Wenn von Ihrer Seite Berufung eingelegt werden soll, müssen Sie die Berufungsfrist unbedingt einhalten:

  • Die Berufung muss durch einen Rechtsanwalt innerhalb eines Monats nach Zustellung des Urteils eingelegt werden.

Rechtsanwalt für die Berufung in einem Mietrechtsstreit erforderlich

Die Berufung geht fast immer zum Landgericht, in ganz besonderen Fällen muss die Berufung beim Oberlandesgericht eingelegt werden.

  • In jedem Falle brauchen Sie für die Vertretung Ihrer Sache eine Rechtsanwältin, einen Rechtsanwalt.
Hinweis


Kommt eine Berufung gegen ein Urteil des Amtsgerichts in Betracht, so sollten Sie so frühzeitig wie möglich einen Rechtsanwalt, eine Rechtsanwältin aufsuchen.

Die Prüfung und Begründung der Berufung kann sehr aufwändig und zeitraubend sein.

Berufung der Gegenseite - oder Berufung selbst einlegen, Rechtsschutz

Haben Sie beim Amtsgericht ein positives Urteil bekommen, dann wird die Gegenseite möglicherweise Berufung dagegen einlegen.

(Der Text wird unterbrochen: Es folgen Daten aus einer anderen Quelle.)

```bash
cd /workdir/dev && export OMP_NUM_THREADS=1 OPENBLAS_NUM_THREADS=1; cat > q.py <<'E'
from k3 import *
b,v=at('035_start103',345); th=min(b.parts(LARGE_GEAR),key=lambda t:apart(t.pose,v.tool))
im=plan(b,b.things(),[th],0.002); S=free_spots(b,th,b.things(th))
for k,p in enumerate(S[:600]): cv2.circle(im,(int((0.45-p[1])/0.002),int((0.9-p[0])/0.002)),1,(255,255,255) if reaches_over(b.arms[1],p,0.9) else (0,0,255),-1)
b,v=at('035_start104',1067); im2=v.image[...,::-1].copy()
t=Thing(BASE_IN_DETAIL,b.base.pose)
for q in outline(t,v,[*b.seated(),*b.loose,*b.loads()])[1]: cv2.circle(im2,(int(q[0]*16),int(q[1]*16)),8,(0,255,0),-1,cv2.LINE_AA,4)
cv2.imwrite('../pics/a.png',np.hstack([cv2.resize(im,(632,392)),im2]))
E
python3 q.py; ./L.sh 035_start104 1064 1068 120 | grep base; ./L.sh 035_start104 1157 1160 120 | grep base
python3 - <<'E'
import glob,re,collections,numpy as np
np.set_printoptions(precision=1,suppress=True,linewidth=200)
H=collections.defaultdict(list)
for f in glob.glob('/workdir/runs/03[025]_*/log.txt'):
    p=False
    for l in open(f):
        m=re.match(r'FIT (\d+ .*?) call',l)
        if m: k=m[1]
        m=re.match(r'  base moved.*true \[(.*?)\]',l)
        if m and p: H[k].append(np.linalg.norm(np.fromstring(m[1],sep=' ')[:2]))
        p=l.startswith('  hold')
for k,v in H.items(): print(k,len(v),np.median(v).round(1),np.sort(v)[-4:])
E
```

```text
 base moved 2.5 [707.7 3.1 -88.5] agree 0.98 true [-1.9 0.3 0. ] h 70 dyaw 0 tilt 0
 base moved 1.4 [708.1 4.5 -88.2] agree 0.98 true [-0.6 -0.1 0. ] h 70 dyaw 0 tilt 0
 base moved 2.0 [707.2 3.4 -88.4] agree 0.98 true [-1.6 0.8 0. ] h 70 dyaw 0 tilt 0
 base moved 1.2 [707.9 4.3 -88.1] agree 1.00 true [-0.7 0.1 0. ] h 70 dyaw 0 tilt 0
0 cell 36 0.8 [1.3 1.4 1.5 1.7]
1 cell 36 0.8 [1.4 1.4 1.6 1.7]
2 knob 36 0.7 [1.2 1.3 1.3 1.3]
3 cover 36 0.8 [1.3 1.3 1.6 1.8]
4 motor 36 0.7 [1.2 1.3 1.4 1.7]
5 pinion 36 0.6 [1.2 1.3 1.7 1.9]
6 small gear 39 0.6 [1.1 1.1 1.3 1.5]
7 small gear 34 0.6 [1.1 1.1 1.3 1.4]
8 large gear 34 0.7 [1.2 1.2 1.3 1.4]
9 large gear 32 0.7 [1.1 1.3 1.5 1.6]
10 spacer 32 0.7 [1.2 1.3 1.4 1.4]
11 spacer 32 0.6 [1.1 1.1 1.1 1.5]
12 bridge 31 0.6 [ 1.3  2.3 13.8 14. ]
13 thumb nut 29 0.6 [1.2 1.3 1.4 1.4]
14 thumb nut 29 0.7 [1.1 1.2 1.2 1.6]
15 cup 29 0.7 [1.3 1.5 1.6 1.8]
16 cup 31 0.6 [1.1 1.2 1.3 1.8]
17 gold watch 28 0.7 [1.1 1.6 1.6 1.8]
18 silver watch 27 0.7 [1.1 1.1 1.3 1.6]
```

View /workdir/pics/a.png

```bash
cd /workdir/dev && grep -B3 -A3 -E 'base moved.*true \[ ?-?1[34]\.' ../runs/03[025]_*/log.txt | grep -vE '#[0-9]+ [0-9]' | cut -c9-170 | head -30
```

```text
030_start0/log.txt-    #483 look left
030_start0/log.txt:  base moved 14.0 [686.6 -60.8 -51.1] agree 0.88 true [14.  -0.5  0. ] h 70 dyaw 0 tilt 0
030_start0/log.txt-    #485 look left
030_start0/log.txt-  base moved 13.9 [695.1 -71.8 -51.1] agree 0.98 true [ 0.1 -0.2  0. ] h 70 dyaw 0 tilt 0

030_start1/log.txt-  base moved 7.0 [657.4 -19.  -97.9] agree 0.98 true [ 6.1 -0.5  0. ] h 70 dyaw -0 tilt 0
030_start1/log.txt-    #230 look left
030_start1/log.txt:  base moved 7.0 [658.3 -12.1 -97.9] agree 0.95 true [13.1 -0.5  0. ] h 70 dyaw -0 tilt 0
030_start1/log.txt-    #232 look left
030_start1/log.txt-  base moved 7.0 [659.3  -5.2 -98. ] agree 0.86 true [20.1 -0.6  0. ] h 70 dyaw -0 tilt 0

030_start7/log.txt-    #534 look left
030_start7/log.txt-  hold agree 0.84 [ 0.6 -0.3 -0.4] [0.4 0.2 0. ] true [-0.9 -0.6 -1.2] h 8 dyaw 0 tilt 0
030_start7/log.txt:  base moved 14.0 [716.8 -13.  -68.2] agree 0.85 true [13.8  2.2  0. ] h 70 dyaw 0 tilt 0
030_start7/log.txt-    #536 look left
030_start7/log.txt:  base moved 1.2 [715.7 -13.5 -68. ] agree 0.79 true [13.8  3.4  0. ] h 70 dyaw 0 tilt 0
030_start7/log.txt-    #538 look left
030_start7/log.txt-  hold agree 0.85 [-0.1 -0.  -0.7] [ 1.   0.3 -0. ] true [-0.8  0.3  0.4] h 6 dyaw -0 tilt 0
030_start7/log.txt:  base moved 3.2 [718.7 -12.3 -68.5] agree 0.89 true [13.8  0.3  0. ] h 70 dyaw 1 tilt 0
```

Dann müssen Sie sich damit - mit Hilfe Ihres Anwalts, Ihrer Anwältin auseinandersetzen.

Sind Sie mit dem Urteil des Amtsgerichts nicht zufrieden, dann können Sie entscheiden, ob Berufung eingelegt werden soll.

  • Haben Sie eine Rechtsschutzversicherung, dann sollte umgehend das Urteil der Versicherung vorgelegt und Kostendeckung für das Berufungsverfahren beantragt werden. Wenn Sie selbst Berufung einlegen, muss Ihr Anwalt die Erfolgsaussicht der Berufung begründen.
  • Sind Sie prozesskostenhilfeberechtigt, dann kann eine Berufung zunächst einmal durch Ihren Anwalt eingelegt werden, der dann auch vorläufig angeben muss, was er gegen das Urteil vorbringen will.